Removing the explicit handling of @RequestMapping on the type level bears the risk that controller implementations not also being annotated with @Controller would not be picked up automatically anymore. I haven't found any Spring MVC related documentation that actually shows an example of code not using the annotations in combination when used at the type level. A fix for that issue would be to also annotate the affected controller type with @Controller. I can see this being suboptimal for a release in a minor version but for 6.0 we should at least reevaluate.

Comment From: mothinx

Just get this issue with a feign client and spent a lot of hours to locate it.

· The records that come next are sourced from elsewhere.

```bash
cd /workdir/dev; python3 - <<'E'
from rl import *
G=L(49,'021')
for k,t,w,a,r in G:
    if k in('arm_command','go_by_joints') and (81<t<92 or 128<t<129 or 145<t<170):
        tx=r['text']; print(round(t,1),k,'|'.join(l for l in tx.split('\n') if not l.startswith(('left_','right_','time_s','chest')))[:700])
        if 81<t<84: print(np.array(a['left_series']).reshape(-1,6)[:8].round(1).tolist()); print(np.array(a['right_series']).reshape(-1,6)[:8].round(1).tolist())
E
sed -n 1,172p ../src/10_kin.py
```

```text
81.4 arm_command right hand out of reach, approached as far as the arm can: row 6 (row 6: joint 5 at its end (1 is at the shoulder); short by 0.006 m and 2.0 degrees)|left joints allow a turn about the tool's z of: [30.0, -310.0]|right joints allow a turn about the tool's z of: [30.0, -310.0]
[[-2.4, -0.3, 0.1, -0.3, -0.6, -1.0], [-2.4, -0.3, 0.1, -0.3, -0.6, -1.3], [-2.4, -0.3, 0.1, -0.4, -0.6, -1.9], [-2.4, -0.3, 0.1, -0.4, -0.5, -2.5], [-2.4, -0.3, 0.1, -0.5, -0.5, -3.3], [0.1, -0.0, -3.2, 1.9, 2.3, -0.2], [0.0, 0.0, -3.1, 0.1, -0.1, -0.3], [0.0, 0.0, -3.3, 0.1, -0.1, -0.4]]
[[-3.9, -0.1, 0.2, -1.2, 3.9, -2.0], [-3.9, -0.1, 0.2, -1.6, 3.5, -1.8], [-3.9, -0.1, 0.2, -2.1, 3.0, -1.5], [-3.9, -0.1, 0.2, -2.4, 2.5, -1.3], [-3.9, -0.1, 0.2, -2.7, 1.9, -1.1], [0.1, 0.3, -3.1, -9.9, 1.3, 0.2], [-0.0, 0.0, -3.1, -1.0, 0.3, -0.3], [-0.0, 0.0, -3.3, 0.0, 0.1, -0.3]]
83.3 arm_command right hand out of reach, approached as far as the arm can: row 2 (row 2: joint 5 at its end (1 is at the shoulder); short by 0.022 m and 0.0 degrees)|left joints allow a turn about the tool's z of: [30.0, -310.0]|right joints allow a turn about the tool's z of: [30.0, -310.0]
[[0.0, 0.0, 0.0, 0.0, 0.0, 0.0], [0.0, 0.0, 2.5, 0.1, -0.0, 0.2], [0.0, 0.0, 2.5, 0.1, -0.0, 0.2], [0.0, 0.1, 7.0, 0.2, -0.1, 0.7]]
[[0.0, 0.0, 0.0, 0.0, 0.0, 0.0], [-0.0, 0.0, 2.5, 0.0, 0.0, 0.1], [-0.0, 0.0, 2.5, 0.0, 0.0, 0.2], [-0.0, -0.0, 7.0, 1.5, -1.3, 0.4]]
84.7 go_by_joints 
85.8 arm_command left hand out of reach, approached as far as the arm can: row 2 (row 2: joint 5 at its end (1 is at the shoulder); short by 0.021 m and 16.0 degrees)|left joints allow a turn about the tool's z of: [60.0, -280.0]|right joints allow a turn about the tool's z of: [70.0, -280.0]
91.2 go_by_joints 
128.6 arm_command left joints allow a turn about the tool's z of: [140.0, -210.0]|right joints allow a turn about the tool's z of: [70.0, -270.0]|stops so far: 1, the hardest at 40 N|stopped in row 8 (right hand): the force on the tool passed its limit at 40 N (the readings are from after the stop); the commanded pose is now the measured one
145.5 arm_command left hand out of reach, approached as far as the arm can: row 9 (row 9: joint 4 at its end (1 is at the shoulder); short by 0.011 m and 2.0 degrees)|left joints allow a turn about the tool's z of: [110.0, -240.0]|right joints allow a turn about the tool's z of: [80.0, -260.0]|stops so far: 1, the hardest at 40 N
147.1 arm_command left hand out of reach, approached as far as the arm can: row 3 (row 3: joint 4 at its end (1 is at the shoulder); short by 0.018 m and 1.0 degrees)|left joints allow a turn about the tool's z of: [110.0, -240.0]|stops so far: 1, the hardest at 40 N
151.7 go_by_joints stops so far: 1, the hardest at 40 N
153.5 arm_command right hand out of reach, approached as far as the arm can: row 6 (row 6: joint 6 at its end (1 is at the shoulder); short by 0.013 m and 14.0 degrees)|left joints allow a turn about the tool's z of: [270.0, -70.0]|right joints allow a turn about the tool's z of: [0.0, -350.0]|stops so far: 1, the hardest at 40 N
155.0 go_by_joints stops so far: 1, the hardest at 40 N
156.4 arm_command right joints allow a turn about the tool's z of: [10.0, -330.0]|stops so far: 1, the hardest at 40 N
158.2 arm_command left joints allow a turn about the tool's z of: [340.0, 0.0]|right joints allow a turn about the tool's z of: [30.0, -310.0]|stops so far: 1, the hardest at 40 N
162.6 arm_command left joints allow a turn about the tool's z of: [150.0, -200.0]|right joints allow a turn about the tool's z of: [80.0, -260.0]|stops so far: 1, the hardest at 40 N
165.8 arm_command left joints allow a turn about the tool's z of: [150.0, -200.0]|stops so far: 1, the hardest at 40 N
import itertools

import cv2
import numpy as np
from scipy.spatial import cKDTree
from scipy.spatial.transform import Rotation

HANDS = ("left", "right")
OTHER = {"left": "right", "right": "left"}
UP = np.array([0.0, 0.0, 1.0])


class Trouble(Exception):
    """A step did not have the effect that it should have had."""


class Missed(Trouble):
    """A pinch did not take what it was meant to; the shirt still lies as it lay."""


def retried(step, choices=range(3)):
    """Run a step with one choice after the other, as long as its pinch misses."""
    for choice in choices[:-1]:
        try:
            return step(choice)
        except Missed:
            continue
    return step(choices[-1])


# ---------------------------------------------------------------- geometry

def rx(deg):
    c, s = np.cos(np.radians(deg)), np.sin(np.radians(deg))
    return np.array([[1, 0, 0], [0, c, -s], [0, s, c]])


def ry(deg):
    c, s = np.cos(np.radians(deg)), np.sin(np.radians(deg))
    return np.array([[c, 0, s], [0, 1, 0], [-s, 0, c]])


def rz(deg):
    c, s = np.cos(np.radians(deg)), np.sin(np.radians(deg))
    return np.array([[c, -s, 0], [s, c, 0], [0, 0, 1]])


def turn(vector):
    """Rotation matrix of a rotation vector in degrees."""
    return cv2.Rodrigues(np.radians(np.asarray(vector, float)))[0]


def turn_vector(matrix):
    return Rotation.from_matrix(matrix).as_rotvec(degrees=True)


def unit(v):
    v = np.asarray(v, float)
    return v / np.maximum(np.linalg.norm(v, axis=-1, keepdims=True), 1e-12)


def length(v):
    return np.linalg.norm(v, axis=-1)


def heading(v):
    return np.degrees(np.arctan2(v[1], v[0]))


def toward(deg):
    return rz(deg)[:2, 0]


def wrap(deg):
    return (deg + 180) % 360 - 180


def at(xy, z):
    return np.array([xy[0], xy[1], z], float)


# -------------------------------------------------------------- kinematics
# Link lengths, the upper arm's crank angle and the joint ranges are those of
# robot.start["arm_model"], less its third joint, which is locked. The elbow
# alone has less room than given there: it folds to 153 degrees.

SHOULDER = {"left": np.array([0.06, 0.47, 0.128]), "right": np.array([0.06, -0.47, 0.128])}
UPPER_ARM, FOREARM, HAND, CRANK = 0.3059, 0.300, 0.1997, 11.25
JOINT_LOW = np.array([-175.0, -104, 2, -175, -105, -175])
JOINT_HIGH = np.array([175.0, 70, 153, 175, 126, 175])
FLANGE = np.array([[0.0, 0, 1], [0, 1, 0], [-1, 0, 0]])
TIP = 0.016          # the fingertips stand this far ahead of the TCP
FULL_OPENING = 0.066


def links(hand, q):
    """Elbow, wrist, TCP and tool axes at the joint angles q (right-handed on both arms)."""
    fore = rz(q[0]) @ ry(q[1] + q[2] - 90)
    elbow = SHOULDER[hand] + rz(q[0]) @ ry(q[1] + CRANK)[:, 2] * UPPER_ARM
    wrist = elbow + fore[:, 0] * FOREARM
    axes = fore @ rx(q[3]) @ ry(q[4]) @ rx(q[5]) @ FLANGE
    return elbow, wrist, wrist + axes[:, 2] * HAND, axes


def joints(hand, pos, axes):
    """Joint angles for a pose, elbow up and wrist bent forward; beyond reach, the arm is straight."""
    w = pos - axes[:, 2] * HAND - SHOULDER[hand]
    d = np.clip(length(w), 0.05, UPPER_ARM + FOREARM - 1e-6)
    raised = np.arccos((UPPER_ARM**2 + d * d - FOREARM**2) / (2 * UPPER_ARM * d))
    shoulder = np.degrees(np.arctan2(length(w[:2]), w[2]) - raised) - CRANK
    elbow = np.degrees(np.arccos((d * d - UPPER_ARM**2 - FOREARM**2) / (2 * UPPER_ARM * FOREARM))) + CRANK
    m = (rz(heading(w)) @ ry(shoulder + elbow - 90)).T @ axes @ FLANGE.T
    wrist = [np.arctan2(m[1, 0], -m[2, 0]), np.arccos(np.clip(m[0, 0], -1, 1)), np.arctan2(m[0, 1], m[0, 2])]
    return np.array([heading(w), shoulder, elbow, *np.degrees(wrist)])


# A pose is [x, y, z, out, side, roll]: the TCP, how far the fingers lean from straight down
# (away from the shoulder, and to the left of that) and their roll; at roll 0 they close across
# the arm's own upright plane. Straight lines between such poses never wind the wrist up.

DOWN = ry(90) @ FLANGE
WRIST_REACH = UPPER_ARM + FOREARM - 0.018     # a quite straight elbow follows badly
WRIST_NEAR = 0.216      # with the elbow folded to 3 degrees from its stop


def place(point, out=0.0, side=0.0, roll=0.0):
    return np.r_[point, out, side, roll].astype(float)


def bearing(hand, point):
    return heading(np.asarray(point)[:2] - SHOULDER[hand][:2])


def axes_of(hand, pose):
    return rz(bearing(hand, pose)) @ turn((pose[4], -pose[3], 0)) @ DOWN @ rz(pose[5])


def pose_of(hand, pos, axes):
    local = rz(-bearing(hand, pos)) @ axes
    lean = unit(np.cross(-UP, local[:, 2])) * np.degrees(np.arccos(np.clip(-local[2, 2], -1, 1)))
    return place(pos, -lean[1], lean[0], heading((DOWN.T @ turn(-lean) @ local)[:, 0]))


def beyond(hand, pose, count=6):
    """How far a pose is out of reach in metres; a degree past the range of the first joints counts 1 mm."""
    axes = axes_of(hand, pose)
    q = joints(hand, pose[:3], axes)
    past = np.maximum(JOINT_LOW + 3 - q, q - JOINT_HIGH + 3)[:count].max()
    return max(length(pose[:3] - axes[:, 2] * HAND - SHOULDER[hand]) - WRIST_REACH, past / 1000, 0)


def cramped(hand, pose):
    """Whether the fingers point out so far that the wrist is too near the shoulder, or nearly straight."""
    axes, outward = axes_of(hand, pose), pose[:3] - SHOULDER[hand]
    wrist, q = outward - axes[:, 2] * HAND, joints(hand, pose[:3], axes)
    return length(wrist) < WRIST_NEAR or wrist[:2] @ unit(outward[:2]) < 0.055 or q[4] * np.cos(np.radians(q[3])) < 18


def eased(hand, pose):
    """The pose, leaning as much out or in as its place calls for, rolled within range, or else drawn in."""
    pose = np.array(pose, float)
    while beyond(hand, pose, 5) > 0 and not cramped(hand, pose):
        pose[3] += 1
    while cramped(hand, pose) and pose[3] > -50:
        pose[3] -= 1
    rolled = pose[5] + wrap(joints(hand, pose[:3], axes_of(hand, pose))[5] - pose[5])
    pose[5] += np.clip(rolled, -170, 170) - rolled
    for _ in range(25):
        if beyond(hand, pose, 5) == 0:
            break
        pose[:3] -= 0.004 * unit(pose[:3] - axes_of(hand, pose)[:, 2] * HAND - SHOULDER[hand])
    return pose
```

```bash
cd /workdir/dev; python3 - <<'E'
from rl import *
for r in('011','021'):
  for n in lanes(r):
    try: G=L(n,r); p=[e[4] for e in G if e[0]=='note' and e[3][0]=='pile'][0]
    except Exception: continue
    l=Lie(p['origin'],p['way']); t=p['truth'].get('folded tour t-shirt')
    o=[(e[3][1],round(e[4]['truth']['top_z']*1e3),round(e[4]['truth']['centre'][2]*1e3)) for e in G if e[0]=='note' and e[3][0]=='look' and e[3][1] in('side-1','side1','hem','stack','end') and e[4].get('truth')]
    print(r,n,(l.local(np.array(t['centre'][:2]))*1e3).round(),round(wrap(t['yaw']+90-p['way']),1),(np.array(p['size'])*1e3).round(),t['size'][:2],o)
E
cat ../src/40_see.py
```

Is someone on that issue ?

Comment From: odrotbohm

This just came up in yet another Spring Data REST issue: https://jira.spring.io/browse/DATAREST-1591.

Comment From: rstoyanchev

Team Decision: after some cross-team discussions, for the short term the issue will be addressed on the side of Spring Data REST and Spring Cloud.

For Spring Framework 6.0, we will also address this in the Spring Framework by no longer considering a class with a type-level @RequestMapping as a candidate for detection, unless there is also @Controller.

Comment From: remal

@rstoyanchev do you know if there is a corresponding ticket in Spring Cloud that can be subscribed to?

Comment From: rstoyanchev

@remal, yes you can follow here https://github.com/spring-cloud/spring-cloud-openfeign/issues/547.

Comment From: OrangeDog

Just to note that the previous behaviour allowed declaring and constructing the controller with a @Bean method. Now that you have to add @Controller to the class, they are automatically declared by @ComponentScan, which will now need additional exclusion filters.